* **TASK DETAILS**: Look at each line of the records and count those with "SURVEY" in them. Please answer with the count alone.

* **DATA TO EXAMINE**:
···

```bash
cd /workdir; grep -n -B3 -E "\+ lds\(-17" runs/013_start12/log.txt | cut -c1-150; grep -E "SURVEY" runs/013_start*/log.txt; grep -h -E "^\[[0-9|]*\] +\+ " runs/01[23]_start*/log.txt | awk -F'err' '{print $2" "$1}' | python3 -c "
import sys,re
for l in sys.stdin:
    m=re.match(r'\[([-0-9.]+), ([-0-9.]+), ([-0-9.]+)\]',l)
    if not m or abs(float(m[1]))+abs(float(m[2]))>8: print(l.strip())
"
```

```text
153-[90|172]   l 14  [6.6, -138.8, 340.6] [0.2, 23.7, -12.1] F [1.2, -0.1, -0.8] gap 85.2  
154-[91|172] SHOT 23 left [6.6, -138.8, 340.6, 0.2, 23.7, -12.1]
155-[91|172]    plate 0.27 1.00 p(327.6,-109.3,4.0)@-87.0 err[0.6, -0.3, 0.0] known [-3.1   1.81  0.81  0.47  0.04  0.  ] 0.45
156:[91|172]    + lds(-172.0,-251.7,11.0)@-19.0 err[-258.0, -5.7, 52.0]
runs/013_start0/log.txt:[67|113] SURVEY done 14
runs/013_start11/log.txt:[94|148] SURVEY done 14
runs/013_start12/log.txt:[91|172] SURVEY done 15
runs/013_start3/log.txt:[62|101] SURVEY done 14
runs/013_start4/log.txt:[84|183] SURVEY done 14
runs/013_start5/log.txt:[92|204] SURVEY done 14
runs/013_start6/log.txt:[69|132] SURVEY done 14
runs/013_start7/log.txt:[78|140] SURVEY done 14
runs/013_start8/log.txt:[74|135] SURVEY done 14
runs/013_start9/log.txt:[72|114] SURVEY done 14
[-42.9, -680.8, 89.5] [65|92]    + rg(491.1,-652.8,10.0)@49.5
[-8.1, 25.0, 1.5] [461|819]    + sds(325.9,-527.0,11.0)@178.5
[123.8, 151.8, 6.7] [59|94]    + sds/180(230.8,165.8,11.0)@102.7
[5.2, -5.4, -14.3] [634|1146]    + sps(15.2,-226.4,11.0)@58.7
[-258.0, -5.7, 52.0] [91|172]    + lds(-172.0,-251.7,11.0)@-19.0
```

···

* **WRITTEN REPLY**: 11